Twenty-eight subspecies of A. mellifera have been identified morphologically. They are classified, according to their geographic origins, into four branches/lineages, i.e., Africa (A), Western Europe (M), South-Eastern Europe (C) and Middle East (O) (Ruttner, 1988; Engel, 1999; Gupta, 2014). However, phylogeographical studies have shown that variations of morphological characters of these subspecies resulted from adaption to local environments often complicate their proper identification. Therefore, molecular methods using DNA markers, such as mitochondrial DNA (mtDNA), microsatellites and single nucleotide polymorphisms (SNPs), have been developed. Among them, analysis of restriction site polymorphisms of mtDNA fragments, characterized by their maternal inheritance, has been widely used to identify subspecies of honey bees. The length polymorphism of tRNAleu-COII region of mtDNA, due to the absence/presence of P AEBSF and different copy numbers of Q element, which correlates with their evolutionary lineages, has been frequently used to classify A. mellifera lineages (Garnery et al., 1992, 1993).
Among the five mitochondrial lineages identified in A. mellifera (Meixner et al., 2013), A, M and C roughly match with the morphological branches A, M and C (Cornuet and Garnery, 1991; Garnery et al., 1992). The original 4th mitochondrial lineage O from the Near East (Franck et al., 2000; Palmer et al., 2000) was split into mitochondrial C and Z lineages (Meixner et al., 2013), with a sub-lineage of A embedded in the latter (Alburaki et al., 2011, 2013). The 5th mitochondrial lineage Y has been identified in Ethiopia (Franck et al., 2001).
The existence of honey bees has been threatened by multiple factors, such as pesticide usage on crops, fragmentation and loss of habitat as well as pathogens and parasites (Antunez et al., 2009; Rosenkranz et al., 2010; Sanchez-Bayo et al., 2016). Colony Collapse Disorder (CCD), a combination of deadly effects, has widely occurred across Europe and America (Stokstad, 2007; van der Zee et al., 2012; Lee et al., 2015). Besides, the natural biodiversity of honey bees may be declined by the selective management of those subspecies that bring forth profits to the beekeepers.
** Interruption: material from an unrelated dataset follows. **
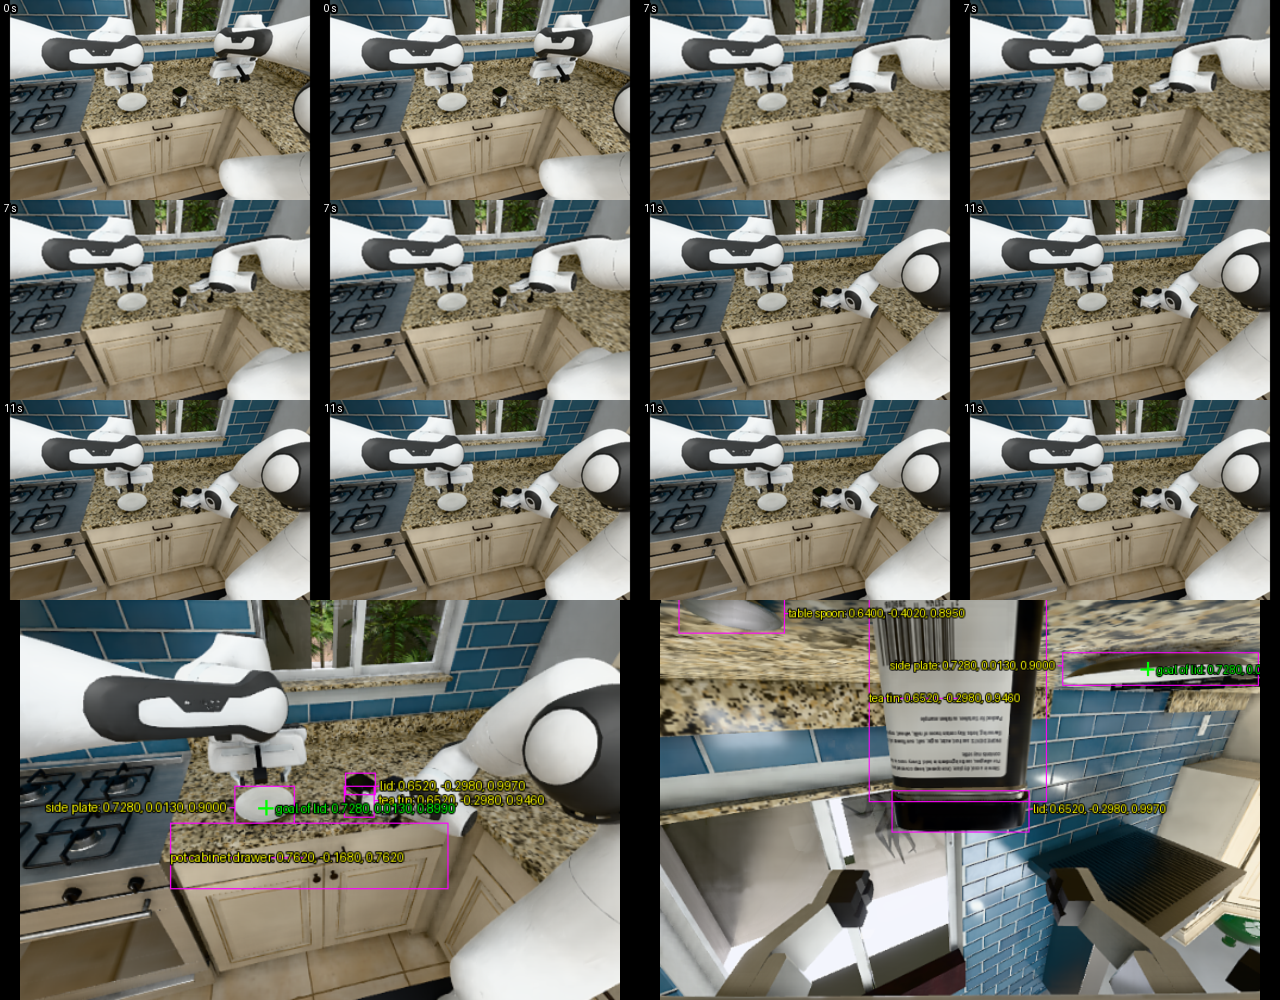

In view of the fact that CCD has not been observed in Taiwan and high yield of honey/royal jelly has been achieved, we intended to establish the matrilineal origins of these precious honey bees by analyzing four fragments of mtDNA, i.e., the non-coding region between tRNAleu and cytochrome c oxidase subunit II (intergenic tRNAleu-COII), cytochrome b (Cyt b), large subunit rRNA (Ls rRNA) and cytochrome c oxidase subunit I (COI) by PCR-RFLP and sequencing the tRNAleu-COII fragments of samples collected throughout the island.

Materials and methods

Results and discussion

Conclusions

Acknowledgements
This work was supported by grant 104-2321-B-005-018 from the Ministry of Science and Technology, Taiwan, ROC. We thank Prof. Wu-Chun Tu for the help on collection of samples from east region of Taiwan and beekeepers of 33 apiaries for providing bee samples. We also thank Dr. Chih-Ning Sun for helpful discussions and critical reading of this manuscript.